In conformity with Russian the legislation, for export of medical equipment, products of medical purpose, medicines and new medical technologies to Russia foreign companies are obliged to obtain Registration certificates of Rospotrebnadzor of the Russian Federation, and also to issue Certificates of Conformity of GOST-R and Sanitary-and-epidemiologic conclusion certificates.
But it is necessary to point out that from the January , the 1st 2007 for the medicines it will be a must to obtain the Declaration of Conformity instead of the Certificate of Conformity and Sanitary-and-Epidemiological Conclusion Certificate. For that purpose forign manufacturers or distributors will have to found a branch or representative office in Russia, registered in accordance with Russian Legislation.

The list of documents necessary for the Registration Certificates of Roszdravnadzor:

1. The letter of the organization-manufacturer.
2. The power of attorney from the organization-manufacturer to the authorized legal person (addressed to its head) for obtaining the registration.
3. The application for registration/re-registration of a medical product.
4. The information about the medical product, containing a brief data concerning its purpose and the basic characteristics (in Russian).
5. A photo (size: not less than 130x180 mm) of a medical product.
6. Advertising illustrative materials (if they are).
7. Documents of registration of the organization-manufacturer in the country of the organization-manufacturer.
8. Documents of registration of a medical product as a measuring device/instrument in the country of the organization-manufacturer and-or other countries.
9. A. Foreign Documents (national or international), testifying that the medical product conform to the requirements of national or international normative documents;
    B. Documents (national or international), describing conditions of its manufacturing.
10. The instruction of the organization-manufacturer for the medical product (in Russian).

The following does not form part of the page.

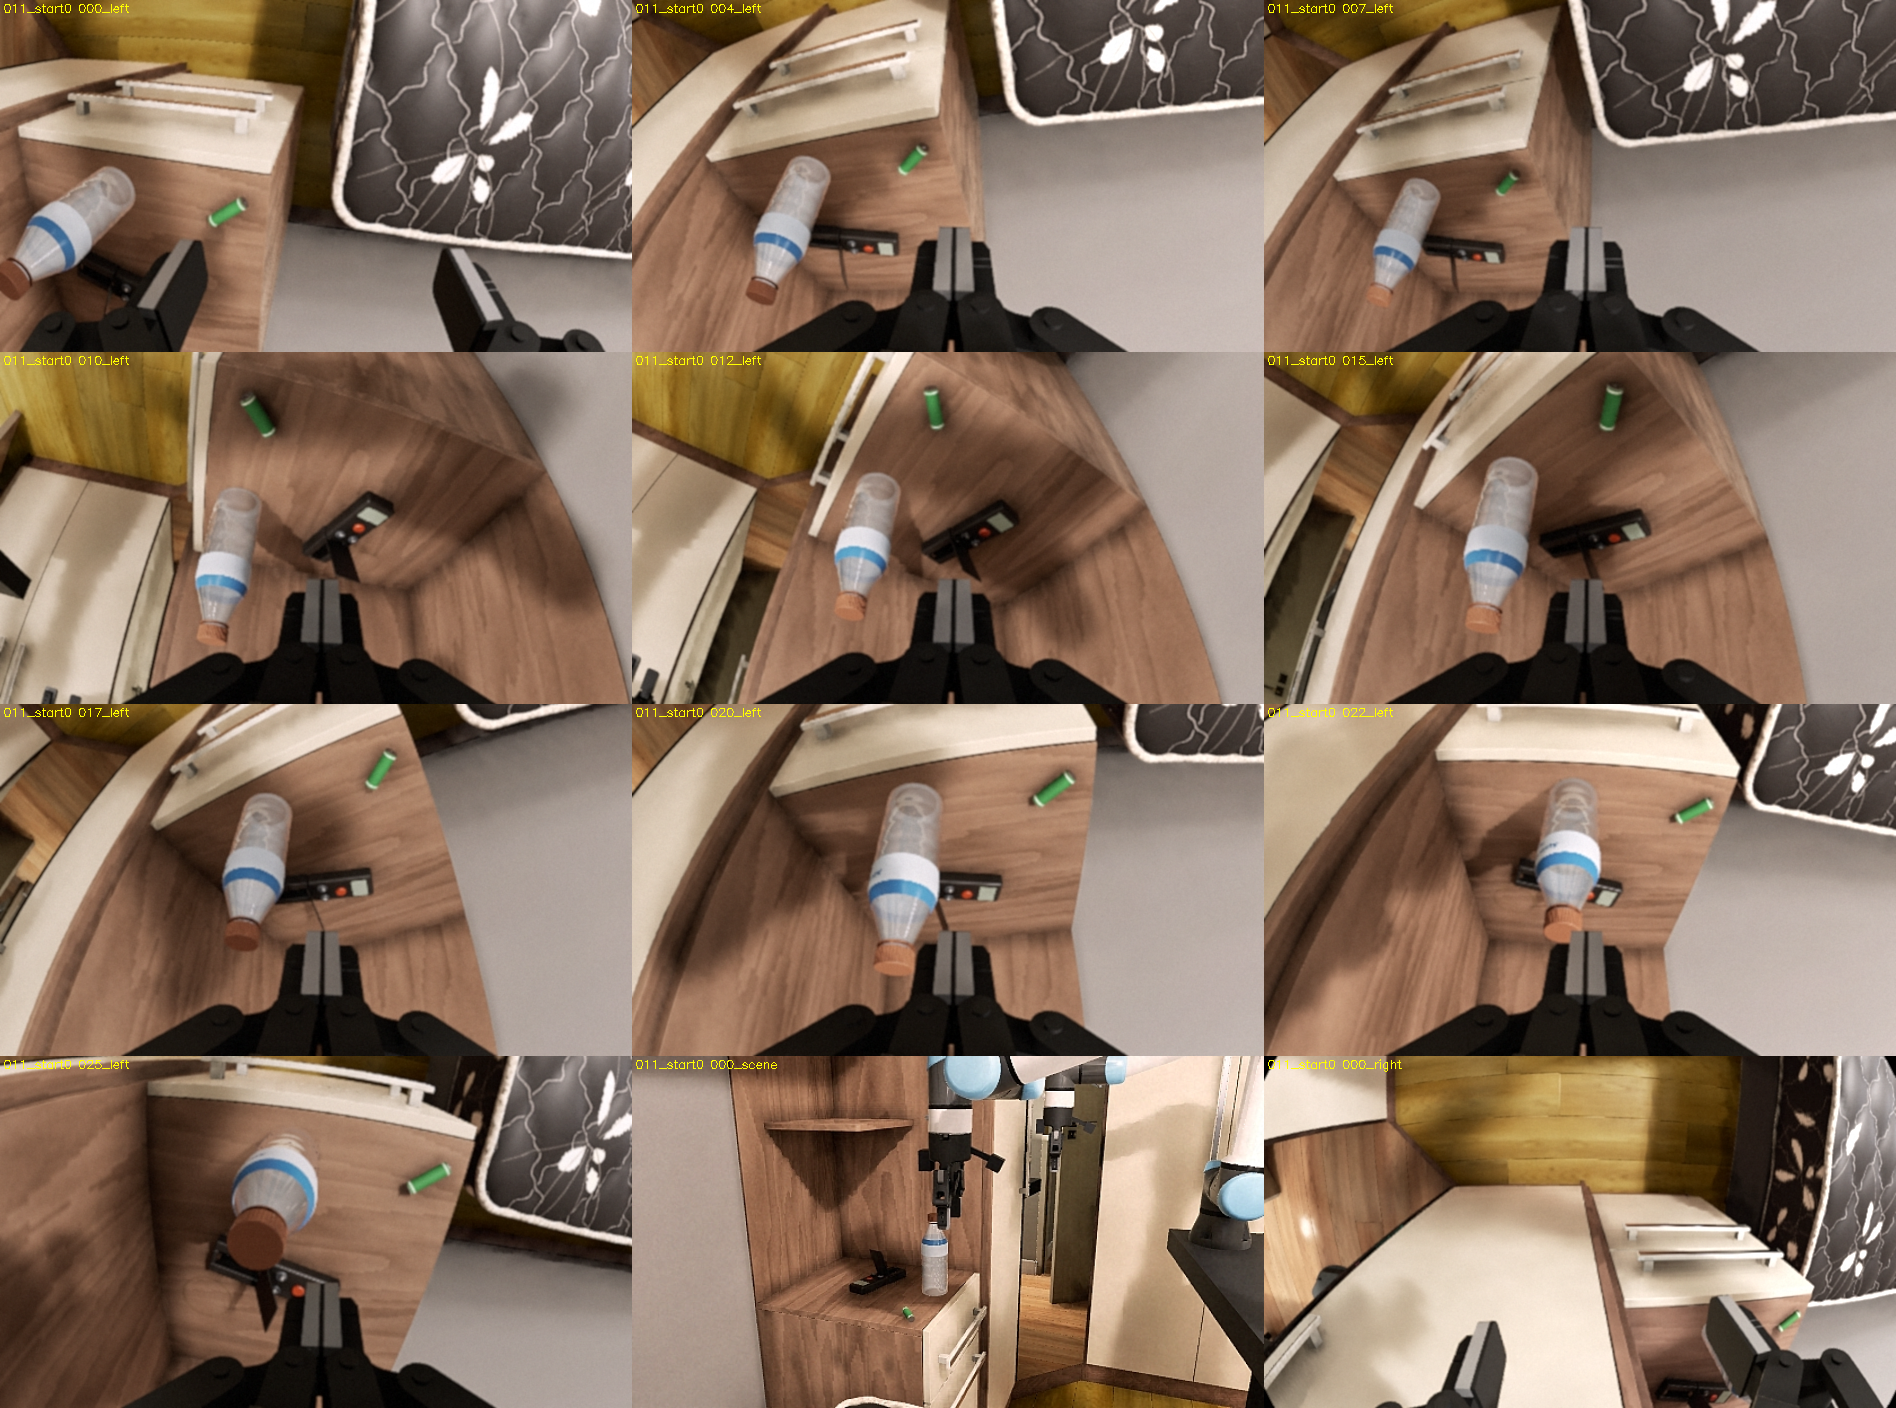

The above documents in bold type should be legalized in the country of firm-manufacturer, in other words, they must pass the procedure of assurance of the Russian consulate or to have an apostille. Fullfilling the order NIIC "PromEK" translates the documentation and fills in all the necessary forms of documents!

The terms to obtain the Registration Certificates of Roszdravnadzor:
Medical Equipment and products of medical purpose: 2-3 months;
Medicines and Pharmaceuticals - up to 6 monts;
New Medical Technologies - 2-6 months.